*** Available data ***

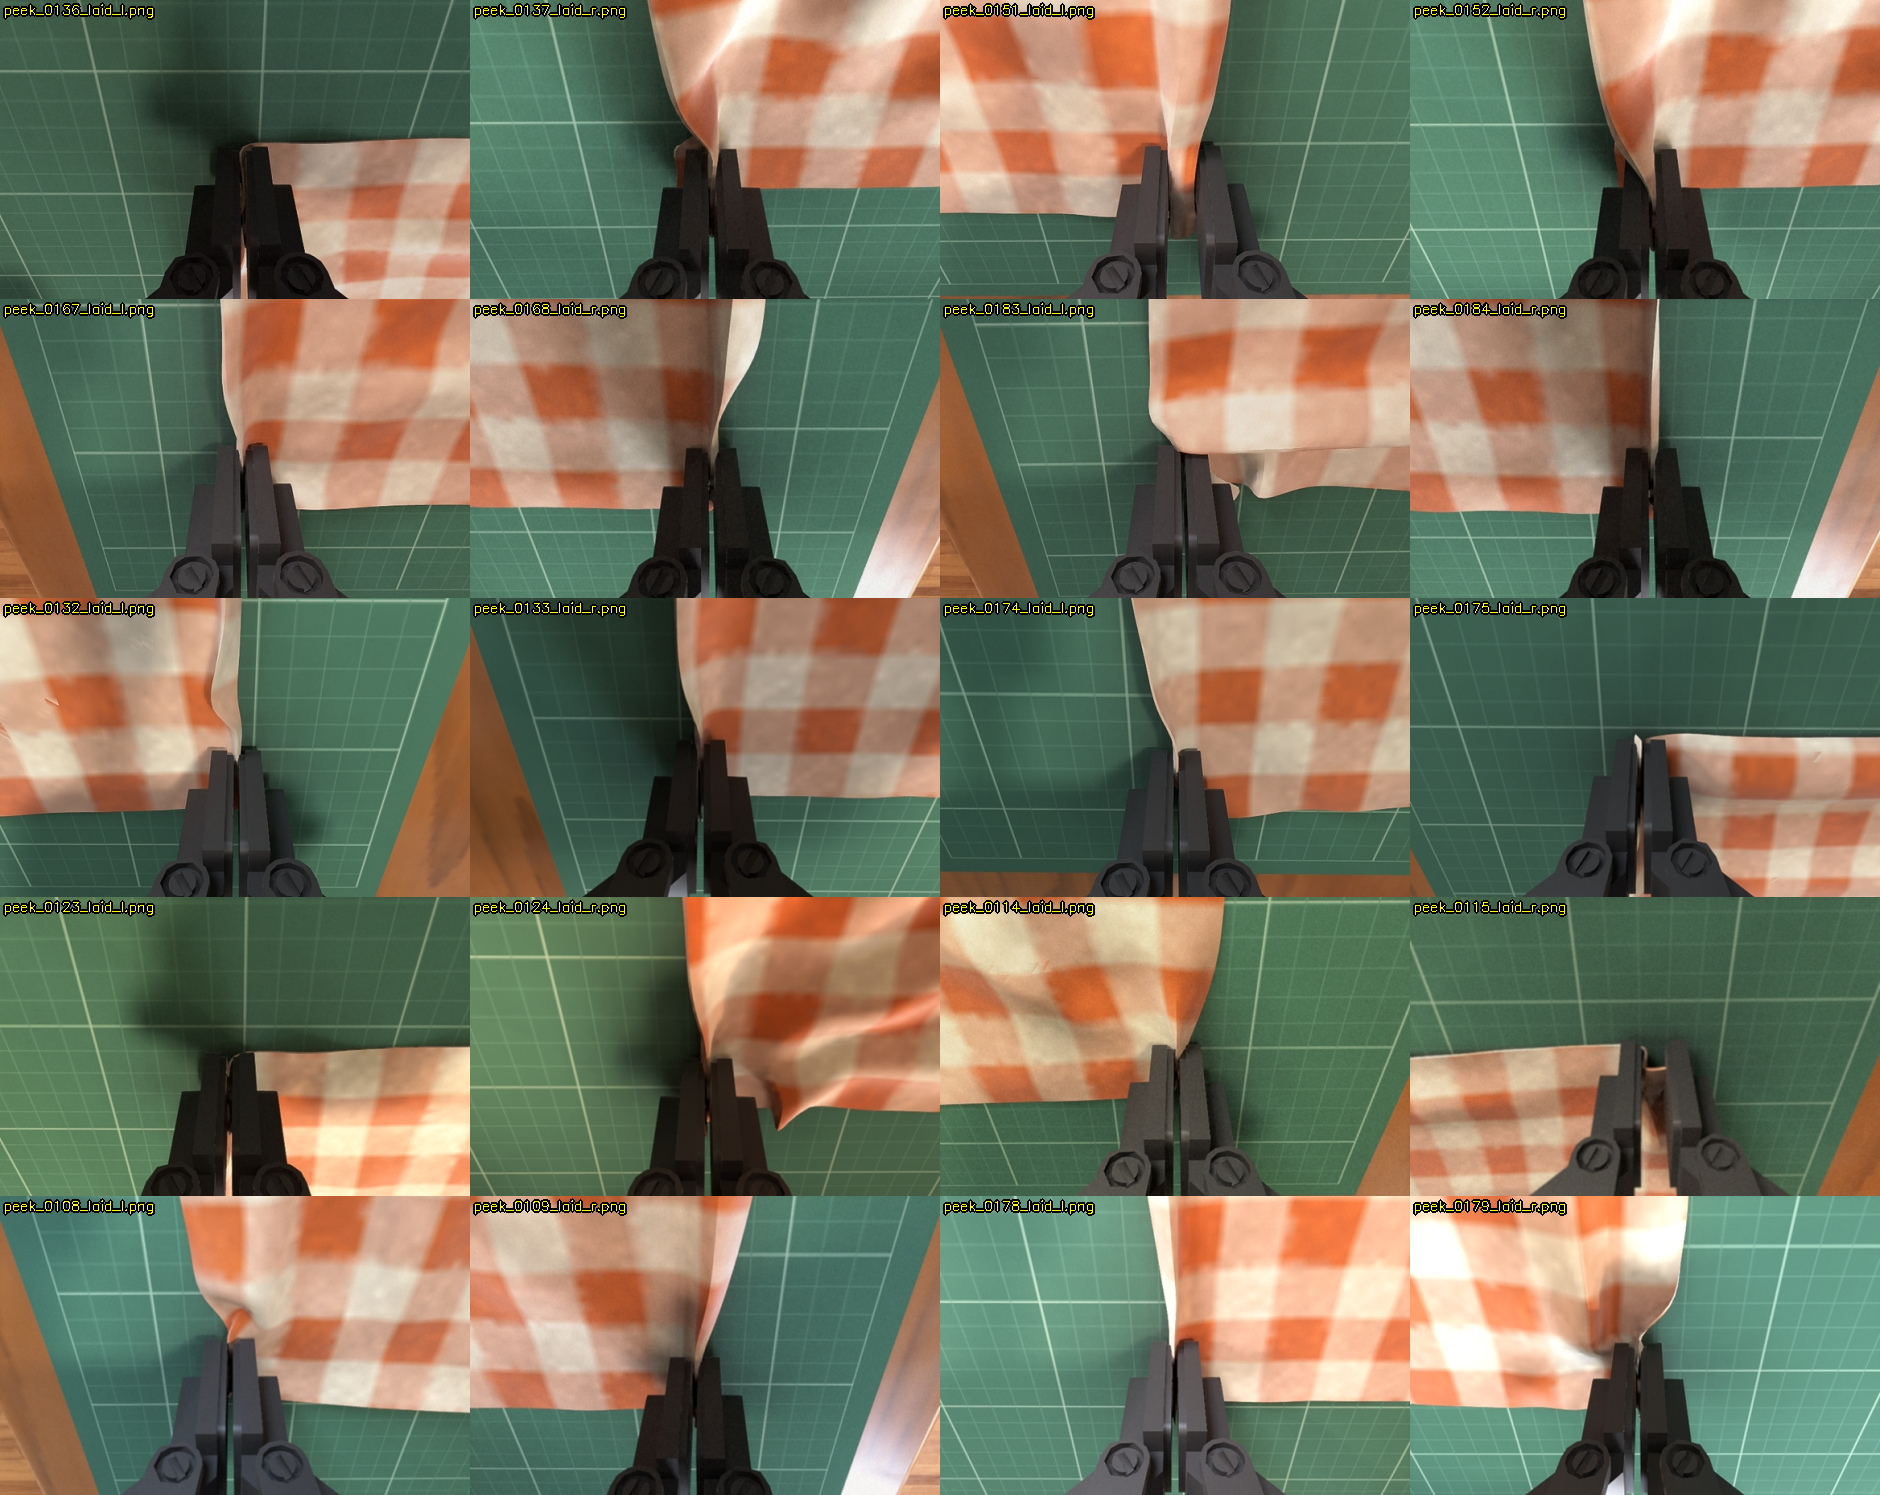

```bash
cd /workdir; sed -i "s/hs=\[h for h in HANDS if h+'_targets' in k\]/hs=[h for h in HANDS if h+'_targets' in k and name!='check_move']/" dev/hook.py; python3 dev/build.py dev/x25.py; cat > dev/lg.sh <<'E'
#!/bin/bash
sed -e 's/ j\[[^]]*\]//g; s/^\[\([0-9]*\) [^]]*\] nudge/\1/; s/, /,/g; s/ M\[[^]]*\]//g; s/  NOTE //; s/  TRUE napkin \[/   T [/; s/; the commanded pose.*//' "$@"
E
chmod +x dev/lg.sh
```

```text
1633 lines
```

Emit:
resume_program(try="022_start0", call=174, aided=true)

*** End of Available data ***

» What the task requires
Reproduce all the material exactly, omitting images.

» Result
```bash
cd /workdir; sed -i "s/hs=\[h for h in HANDS if h+'_targets' in k\]/hs=[h for h in HANDS if h+'_targets' in k and name!='check_move']/" dev/hook.py; python3 dev/build.py dev/x25.py; cat > dev/lg.sh <<'E'
#!/bin/bash
sed -e 's/ j\[[^]]*\]//g; s/^\[\([0-9]*\) [^]]*\] nudge/\1/; s/, /,/g; s/ M\[[^]]*\]//g; s/  NOTE //; s/  TRUE napkin \[/   T [/; s/; the commanded pose.*//' "$@"
E
chmod +x dev/lg.sh
```

```text
1633 lines
```

Emit:
resume_program(try="022_start0", call=174, aided=true)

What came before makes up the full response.